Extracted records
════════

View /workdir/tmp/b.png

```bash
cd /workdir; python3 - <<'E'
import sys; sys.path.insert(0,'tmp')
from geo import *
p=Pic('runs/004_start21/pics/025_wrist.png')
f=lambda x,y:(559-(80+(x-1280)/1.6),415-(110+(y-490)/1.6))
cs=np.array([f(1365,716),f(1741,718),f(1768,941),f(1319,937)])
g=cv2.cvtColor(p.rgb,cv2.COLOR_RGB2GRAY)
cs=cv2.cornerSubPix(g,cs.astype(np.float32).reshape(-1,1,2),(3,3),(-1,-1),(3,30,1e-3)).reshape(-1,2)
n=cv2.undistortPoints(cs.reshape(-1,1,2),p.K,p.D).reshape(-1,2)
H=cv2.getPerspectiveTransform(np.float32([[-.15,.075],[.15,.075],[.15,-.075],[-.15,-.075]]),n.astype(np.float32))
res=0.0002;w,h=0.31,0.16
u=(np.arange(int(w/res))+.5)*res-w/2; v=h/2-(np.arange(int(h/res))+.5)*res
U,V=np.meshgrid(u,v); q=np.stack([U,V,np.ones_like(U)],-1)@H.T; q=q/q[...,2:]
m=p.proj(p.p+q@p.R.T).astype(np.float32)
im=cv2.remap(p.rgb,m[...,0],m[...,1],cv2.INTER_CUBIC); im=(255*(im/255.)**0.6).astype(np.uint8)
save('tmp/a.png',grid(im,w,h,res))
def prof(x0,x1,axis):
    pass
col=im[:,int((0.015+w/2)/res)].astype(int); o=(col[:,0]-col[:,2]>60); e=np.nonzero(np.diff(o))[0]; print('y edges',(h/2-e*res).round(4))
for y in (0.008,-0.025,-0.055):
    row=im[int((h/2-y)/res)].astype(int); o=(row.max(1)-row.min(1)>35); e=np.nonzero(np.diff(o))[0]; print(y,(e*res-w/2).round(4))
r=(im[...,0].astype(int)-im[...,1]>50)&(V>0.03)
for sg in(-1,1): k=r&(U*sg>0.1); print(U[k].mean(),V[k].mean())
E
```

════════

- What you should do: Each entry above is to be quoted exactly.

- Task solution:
View /workdir/tmp/b.png

```bash
cd /workdir; python3 - <<'E'
import sys; sys.path.insert(0,'tmp')
from geo import *
p=Pic('runs/004_start21/pics/025_wrist.png')
f=lambda x,y:(559-(80+(x-1280)/1.6),415-(110+(y-490)/1.6))
cs=np.array([f(1365,716),f(1741,718),f(1768,941),f(1319,937)])
g=cv2.cvtColor(p.rgb,cv2.COLOR_RGB2GRAY)
cs=cv2.cornerSubPix(g,cs.astype(np.float32).reshape(-1,1,2),(3,3),(-1,-1),(3,30,1e-3)).reshape(-1,2)
n=cv2.undistortPoints(cs.reshape(-1,1,2),p.K,p.D).reshape(-1,2)
H=cv2.getPerspectiveTransform(np.float32([[-.15,.075],[.15,.075],[.15,-.075],[-.15,-.075]]),n.astype(np.float32))
res=0.0002;w,h=0.31,0.16
u=(np.arange(int(w/res))+.5)*res-w/2; v=h/2-(np.arange(int(h/res))+.5)*res
U,V=np.meshgrid(u,v); q=np.stack([U,V,np.ones_like(U)],-1)@H.T; q=q/q[...,2:]
m=p.proj(p.p+q@p.R.T).astype(np.float32)
im=cv2.remap(p.rgb,m[...,0],m[...,1],cv2.INTER_CUBIC); im=(255*(im/255.)**0.6).astype(np.uint8)
save('tmp/a.png',grid(im,w,h,res))
def prof(x0,x1,axis):
    pass
col=im[:,int((0.015+w/2)/res)].astype(int); o=(col[:,0]-col[:,2]>60); e=np.nonzero(np.diff(o))[0]; print('y edges',(h/2-e*res).round(4))
for y in (0.008,-0.025,-0.055):
    row=im[int((h/2-y)/res)].astype(int); o=(row.max(1)-row.min(1)>35); e=np.nonzero(np.diff(o))[0]; print(y,(e*res-w/2).round(4))
r=(im[...,0].astype(int)-im[...,1]>50)&(V>0.03)
for sg in(-1,1): k=r&(U*sg>0.1); print(U[k].mean(),V[k].mean())
E
```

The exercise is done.